As Florida gets ready to 'live local,' California too wants to 'create more housing, faster’ – by getting small

It's different in California, where Democratic Gov. Gavin Newsom wants to build 1,200 tiny homes and spend $1 billion on homelessness initiatives.

Residents converse in a tiny-home village for the homeless in Seattle, Washington, July 22, 2022.

Residents converse in a tiny-home village for the homeless in Seattle, Washington, July 22, 2022. Photo by Melina Mara/The Washington Post via Getty Images

As California continues to grapple with the country’s highest rates of homelessness, Gov. Gavin Newsom announced 1,200 small homes will be delivered and built in some of the state’s largest cities and $1 billion will be available to further local and regional homelessness initiatives. 

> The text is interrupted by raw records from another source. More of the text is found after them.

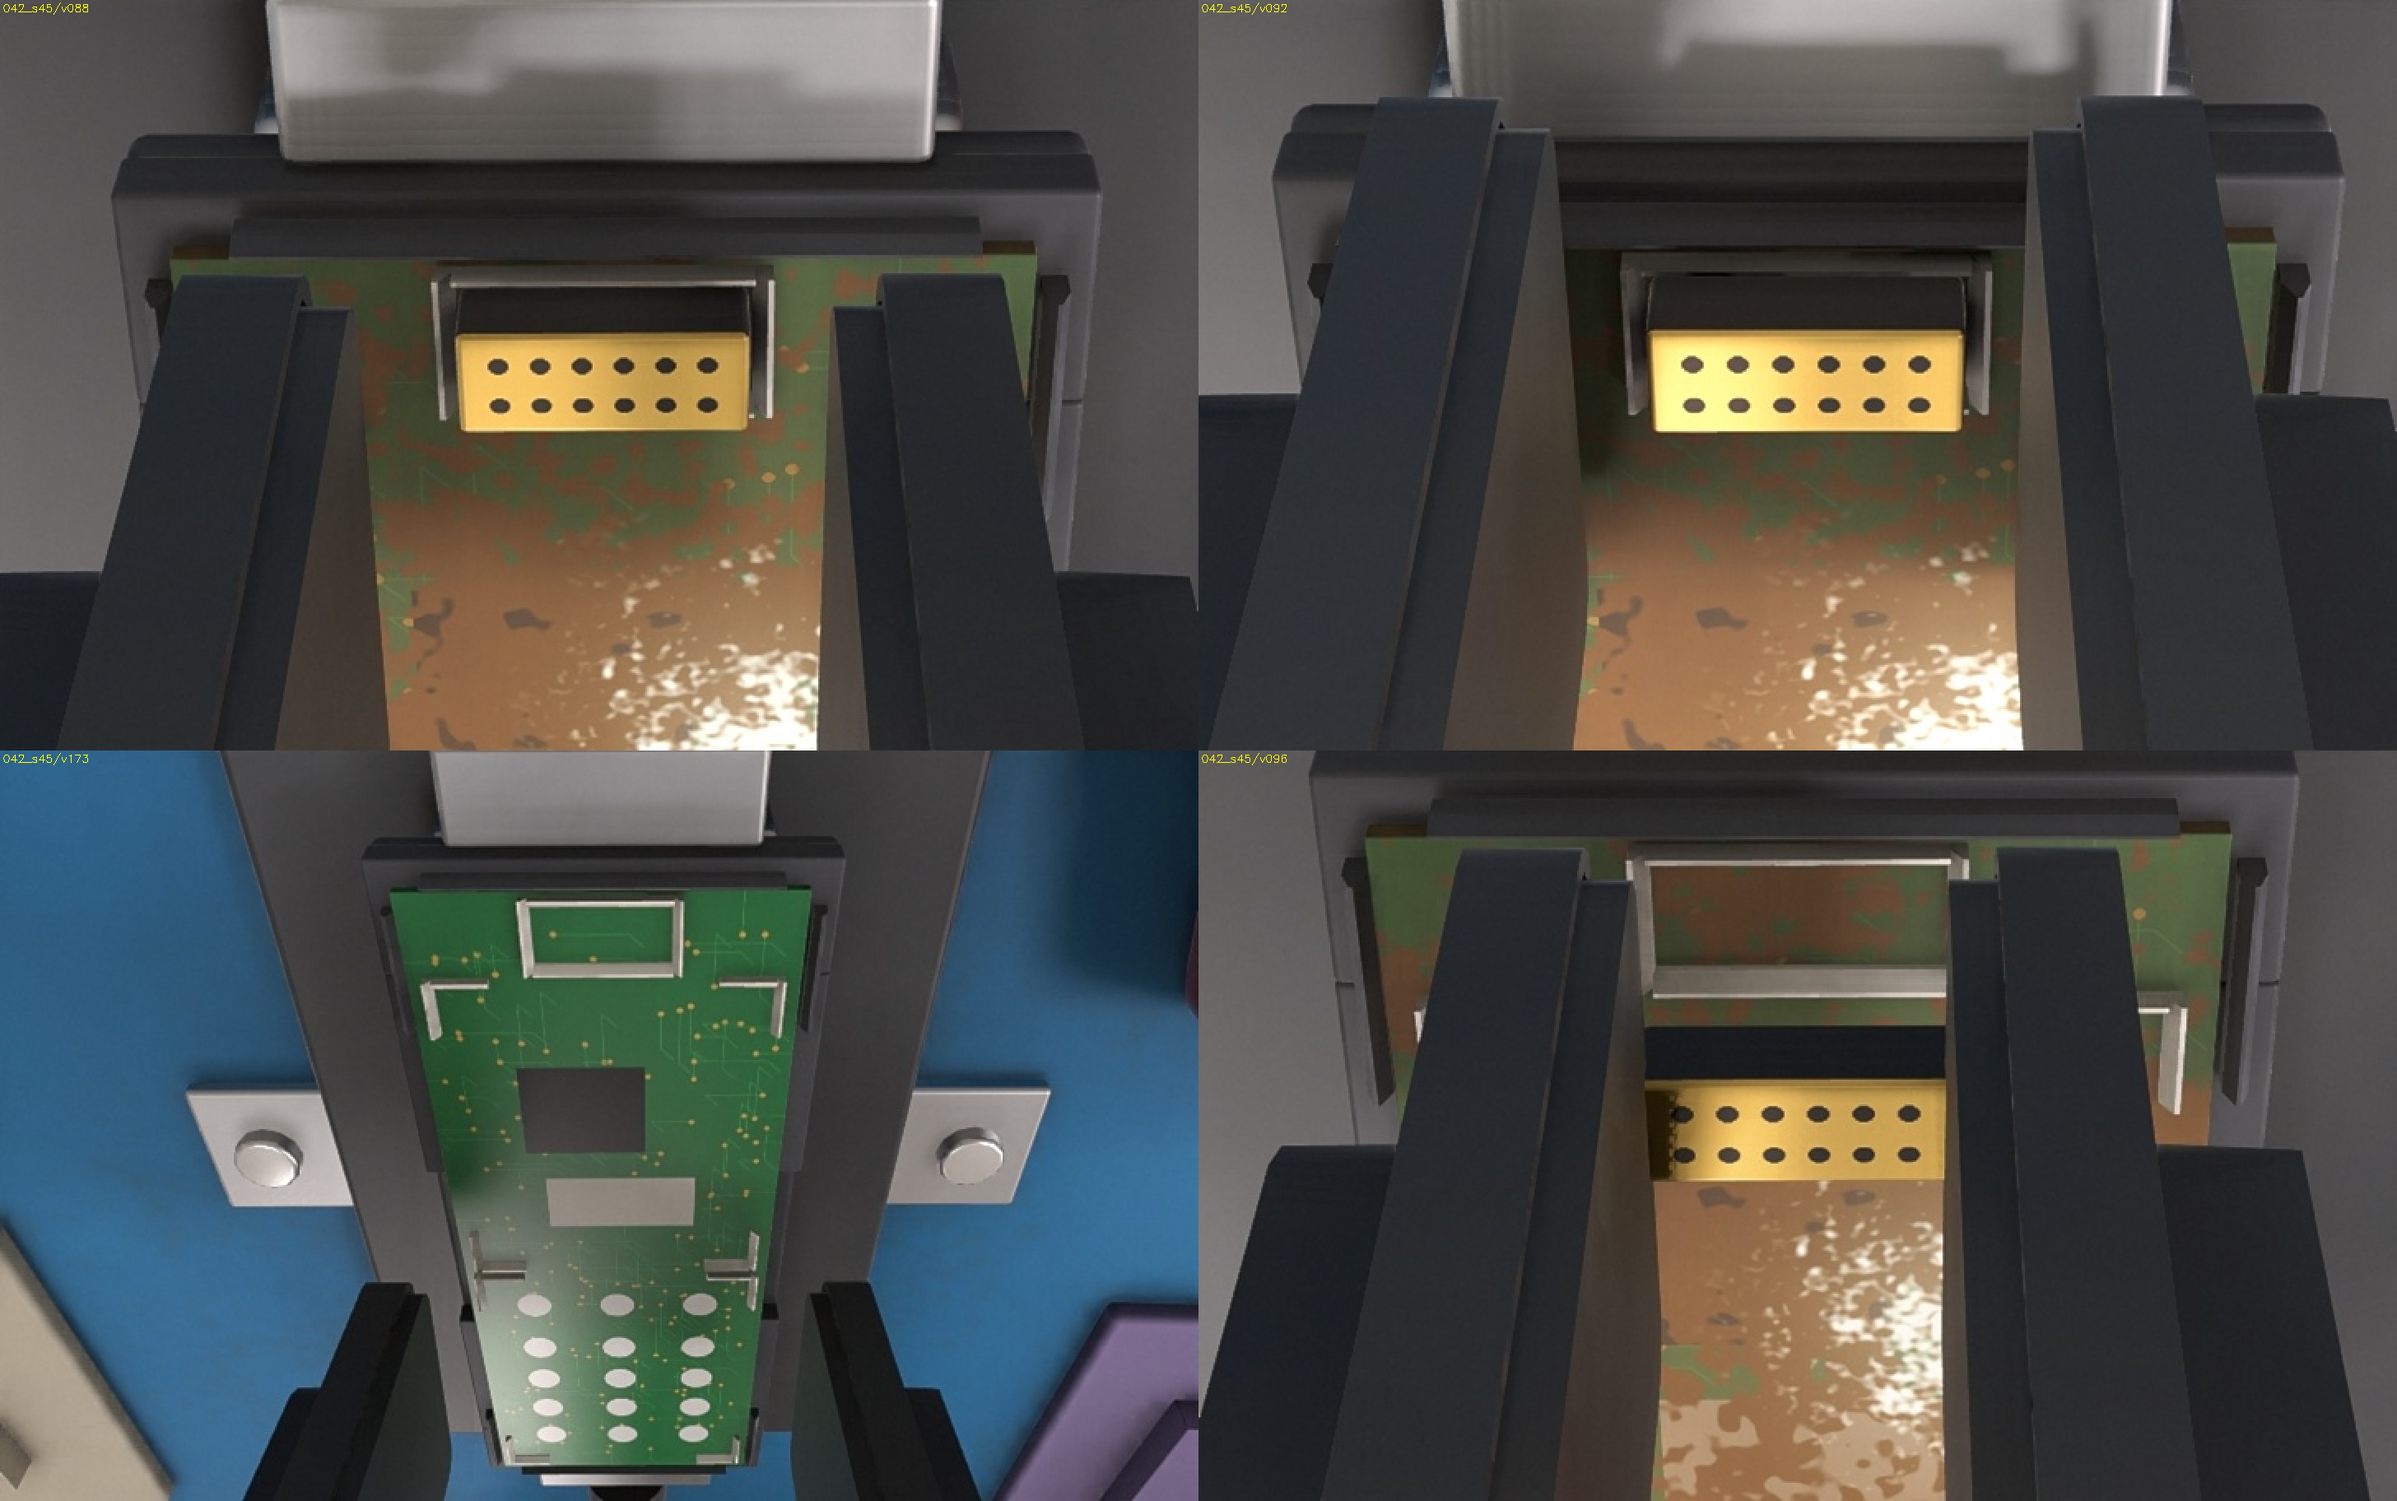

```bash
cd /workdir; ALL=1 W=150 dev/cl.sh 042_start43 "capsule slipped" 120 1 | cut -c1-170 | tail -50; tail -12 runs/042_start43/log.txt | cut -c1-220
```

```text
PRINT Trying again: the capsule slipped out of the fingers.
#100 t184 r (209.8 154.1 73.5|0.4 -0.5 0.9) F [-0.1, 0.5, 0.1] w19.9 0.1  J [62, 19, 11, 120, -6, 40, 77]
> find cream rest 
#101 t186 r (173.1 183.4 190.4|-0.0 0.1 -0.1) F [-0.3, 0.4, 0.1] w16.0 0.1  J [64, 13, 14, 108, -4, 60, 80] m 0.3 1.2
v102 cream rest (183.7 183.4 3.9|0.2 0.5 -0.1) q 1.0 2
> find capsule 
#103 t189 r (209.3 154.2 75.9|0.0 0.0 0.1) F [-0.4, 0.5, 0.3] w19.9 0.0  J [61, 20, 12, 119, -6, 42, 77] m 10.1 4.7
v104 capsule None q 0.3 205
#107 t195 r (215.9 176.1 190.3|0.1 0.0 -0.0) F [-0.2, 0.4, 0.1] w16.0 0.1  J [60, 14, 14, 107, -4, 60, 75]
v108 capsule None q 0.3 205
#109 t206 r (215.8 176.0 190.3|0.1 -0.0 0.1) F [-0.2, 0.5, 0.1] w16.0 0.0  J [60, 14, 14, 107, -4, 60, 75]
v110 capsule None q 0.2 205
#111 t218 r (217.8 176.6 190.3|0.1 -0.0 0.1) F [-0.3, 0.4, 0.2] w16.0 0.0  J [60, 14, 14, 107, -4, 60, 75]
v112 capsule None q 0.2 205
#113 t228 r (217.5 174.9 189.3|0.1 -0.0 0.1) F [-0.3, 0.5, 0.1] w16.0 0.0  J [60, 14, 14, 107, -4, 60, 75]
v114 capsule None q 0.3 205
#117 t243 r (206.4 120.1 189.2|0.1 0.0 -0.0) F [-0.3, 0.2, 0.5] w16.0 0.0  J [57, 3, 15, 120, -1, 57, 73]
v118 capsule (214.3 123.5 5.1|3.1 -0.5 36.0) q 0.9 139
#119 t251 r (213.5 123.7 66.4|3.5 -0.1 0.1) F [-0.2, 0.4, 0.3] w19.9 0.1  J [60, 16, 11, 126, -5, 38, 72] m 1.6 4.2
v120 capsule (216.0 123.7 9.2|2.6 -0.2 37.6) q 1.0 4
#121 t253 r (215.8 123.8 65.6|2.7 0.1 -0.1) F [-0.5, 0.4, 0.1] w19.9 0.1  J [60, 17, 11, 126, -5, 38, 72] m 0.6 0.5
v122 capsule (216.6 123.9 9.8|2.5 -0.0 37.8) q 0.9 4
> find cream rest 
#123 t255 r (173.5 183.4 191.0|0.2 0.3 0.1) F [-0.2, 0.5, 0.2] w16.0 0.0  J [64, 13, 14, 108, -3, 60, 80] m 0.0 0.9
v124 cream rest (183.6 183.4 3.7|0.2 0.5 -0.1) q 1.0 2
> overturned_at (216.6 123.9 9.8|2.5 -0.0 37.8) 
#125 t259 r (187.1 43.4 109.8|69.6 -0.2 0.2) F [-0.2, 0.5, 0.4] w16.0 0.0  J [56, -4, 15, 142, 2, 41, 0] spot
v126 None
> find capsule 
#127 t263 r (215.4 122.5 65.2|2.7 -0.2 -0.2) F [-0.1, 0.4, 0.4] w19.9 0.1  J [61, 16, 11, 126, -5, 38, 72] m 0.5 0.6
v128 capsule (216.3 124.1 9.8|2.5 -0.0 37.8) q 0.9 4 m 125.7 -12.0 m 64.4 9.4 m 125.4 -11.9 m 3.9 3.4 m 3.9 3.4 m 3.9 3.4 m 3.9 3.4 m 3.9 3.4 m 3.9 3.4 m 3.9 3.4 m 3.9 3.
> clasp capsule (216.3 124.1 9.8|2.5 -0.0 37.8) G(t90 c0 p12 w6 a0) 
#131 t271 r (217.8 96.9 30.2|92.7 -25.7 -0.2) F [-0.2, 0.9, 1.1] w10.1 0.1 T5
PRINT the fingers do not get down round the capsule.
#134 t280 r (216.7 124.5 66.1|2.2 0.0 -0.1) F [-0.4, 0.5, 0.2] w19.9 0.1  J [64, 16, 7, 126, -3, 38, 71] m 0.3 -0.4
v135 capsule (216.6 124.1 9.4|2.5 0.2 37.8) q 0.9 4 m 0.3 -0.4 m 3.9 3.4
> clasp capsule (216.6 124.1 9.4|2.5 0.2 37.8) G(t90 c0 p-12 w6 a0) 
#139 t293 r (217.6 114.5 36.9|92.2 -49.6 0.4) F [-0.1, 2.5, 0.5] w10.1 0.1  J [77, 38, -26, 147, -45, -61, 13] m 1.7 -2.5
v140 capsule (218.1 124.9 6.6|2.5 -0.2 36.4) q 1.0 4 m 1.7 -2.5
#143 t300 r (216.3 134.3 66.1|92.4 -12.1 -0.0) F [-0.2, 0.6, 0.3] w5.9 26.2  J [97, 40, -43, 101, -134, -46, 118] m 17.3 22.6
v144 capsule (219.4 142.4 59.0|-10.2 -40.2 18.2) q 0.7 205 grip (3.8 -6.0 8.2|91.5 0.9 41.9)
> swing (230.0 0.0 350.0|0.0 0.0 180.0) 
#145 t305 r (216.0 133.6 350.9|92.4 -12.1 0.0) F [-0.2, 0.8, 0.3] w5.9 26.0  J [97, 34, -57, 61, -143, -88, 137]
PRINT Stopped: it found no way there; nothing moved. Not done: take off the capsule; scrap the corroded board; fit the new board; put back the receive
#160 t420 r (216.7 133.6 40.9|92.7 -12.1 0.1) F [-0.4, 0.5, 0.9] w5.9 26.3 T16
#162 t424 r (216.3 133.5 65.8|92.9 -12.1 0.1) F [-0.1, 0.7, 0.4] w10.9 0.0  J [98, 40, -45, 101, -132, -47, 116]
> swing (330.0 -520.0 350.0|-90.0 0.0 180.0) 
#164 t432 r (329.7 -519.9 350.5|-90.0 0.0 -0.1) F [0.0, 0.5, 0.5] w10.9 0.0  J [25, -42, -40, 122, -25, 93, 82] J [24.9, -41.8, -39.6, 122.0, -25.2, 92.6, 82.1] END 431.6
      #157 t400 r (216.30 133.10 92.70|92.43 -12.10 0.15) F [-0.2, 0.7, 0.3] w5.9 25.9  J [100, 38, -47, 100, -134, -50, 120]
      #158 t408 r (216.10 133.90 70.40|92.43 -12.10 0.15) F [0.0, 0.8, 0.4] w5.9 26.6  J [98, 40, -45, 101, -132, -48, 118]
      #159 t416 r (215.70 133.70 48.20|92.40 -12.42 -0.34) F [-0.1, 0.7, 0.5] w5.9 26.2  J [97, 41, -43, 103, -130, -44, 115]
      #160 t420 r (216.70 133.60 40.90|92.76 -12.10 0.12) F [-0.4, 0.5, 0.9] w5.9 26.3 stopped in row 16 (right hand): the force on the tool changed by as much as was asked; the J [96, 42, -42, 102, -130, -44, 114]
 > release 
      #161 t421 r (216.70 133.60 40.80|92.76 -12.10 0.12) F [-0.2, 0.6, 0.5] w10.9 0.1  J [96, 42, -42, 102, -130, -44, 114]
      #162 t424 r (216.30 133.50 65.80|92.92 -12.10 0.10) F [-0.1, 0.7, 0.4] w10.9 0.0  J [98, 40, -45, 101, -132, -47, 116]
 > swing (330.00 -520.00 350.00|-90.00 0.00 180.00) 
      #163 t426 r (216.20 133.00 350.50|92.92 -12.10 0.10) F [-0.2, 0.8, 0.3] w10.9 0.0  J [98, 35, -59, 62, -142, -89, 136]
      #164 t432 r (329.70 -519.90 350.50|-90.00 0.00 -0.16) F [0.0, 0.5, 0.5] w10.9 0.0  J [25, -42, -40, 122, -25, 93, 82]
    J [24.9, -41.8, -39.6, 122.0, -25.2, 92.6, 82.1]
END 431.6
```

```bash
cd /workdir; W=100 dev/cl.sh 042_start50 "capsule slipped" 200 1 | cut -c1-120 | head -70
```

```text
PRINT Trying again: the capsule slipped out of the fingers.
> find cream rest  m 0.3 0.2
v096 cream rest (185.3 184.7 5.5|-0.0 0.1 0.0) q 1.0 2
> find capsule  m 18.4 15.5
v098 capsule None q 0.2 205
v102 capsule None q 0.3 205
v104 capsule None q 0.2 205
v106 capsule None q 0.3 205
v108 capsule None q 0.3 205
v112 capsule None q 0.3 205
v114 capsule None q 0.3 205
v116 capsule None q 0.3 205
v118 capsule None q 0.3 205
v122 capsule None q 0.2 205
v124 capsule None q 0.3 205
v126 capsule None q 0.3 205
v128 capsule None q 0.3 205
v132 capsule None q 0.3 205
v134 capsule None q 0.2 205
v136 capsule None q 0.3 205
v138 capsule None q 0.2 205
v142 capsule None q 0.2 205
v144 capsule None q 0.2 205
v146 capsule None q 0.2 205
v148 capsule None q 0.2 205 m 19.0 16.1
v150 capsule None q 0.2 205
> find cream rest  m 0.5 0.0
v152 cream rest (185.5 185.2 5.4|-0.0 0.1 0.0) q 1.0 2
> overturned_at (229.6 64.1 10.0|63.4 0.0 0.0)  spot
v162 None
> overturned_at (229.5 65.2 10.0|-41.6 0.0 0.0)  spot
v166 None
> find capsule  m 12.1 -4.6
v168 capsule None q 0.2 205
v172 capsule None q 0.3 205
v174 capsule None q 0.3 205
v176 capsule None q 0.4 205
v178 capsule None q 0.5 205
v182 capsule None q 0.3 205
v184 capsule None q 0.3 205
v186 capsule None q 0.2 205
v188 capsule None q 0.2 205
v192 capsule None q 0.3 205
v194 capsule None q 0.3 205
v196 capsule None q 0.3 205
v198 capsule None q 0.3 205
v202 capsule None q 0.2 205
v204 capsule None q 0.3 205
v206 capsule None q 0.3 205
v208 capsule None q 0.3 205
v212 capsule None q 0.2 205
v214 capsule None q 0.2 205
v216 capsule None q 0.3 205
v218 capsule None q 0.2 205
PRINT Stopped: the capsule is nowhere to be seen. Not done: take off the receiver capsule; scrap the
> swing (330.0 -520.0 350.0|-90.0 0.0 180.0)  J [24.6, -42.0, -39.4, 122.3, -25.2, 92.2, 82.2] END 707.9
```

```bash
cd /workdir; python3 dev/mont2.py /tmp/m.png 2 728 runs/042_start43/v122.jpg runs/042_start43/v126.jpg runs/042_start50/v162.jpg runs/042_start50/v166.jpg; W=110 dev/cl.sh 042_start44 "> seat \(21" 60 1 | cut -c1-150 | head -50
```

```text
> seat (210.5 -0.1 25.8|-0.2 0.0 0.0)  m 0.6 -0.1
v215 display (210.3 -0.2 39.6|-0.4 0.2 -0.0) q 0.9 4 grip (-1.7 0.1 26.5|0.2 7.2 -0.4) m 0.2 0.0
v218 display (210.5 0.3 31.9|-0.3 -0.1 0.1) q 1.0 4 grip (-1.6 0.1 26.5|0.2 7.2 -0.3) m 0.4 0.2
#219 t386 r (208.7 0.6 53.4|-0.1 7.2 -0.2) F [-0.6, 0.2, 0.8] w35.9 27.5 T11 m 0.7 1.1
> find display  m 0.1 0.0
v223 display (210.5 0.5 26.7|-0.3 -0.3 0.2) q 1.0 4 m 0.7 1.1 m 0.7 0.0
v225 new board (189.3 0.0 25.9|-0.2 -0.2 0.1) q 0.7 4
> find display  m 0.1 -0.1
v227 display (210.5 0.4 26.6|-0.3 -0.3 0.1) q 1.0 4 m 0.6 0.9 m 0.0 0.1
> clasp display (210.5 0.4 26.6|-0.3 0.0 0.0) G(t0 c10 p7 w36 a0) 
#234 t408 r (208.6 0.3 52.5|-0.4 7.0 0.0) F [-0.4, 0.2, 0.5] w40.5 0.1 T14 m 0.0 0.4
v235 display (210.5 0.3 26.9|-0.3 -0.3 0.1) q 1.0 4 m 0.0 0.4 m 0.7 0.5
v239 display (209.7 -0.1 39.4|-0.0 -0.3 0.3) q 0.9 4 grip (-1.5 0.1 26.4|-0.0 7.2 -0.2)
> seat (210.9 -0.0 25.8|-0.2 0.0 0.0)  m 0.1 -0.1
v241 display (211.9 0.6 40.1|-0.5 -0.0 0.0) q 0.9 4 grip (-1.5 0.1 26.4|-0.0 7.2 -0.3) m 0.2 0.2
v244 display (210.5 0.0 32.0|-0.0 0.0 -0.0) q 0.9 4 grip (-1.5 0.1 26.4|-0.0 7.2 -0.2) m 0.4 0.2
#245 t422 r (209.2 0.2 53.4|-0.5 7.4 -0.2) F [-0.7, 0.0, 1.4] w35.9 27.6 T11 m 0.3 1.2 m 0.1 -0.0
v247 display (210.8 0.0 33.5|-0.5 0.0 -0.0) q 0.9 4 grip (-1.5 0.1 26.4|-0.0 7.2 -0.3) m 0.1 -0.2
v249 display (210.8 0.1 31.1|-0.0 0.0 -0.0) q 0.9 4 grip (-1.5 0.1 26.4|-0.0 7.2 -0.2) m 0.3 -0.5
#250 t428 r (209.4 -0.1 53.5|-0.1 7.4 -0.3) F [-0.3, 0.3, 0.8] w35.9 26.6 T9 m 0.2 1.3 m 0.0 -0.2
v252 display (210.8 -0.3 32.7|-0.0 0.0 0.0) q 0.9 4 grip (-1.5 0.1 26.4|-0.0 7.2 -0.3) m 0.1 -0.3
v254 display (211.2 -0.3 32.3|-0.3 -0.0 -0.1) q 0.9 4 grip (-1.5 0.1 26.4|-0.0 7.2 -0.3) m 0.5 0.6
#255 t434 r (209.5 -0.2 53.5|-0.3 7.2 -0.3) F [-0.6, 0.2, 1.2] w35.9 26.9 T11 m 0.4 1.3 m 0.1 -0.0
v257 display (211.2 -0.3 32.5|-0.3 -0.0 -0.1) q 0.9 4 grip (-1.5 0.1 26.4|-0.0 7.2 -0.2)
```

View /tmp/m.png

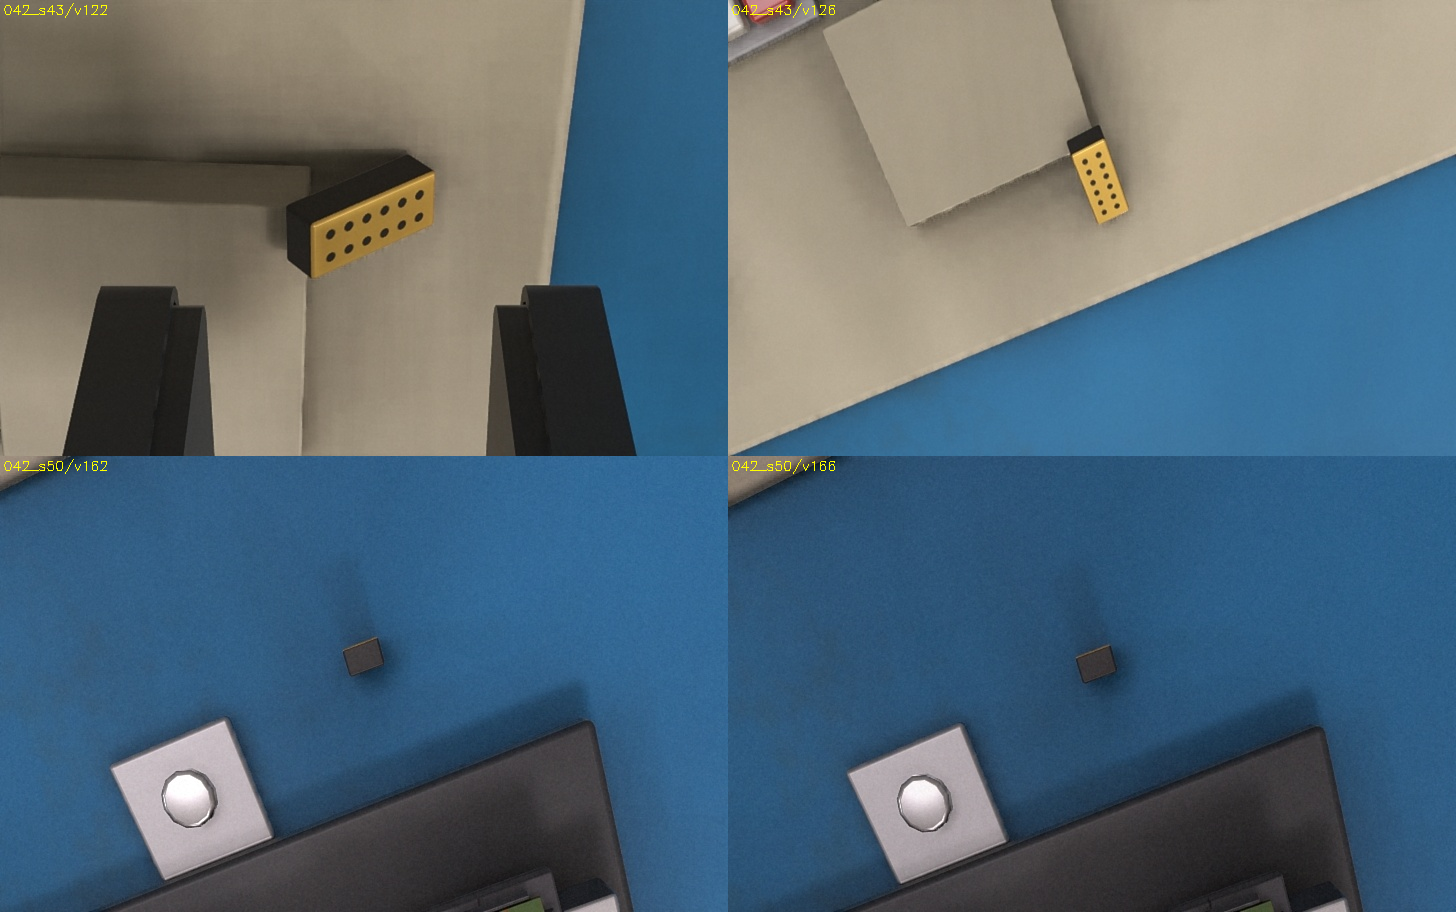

That's a decidedly different approach than in the Sunshine State, where lawmakers are getting closer to passing a "Live Local" initiative that would provide incentives for investment in affordable housing and seeking more mixed-use developments in struggling commercial areas.

Related coverage – 'Live Local' Act heads to full Florida House

In what is being described as the state’s largest mobilization of small homes, Newsom said the California National Guard will help deliver a fleet of small homes to four communities: Los Angeles (500 units), Sacramento (350 units), San Jose (200 units) and San Diego County (150 units). 

“In California, we are using every tool in our toolbox—including the largest-ever deployment of small homes in the state—to move people off the streets and into housing,” he said. “We are tackling this issue at the root of the problem by addressing the need to create more housing, faster in California.”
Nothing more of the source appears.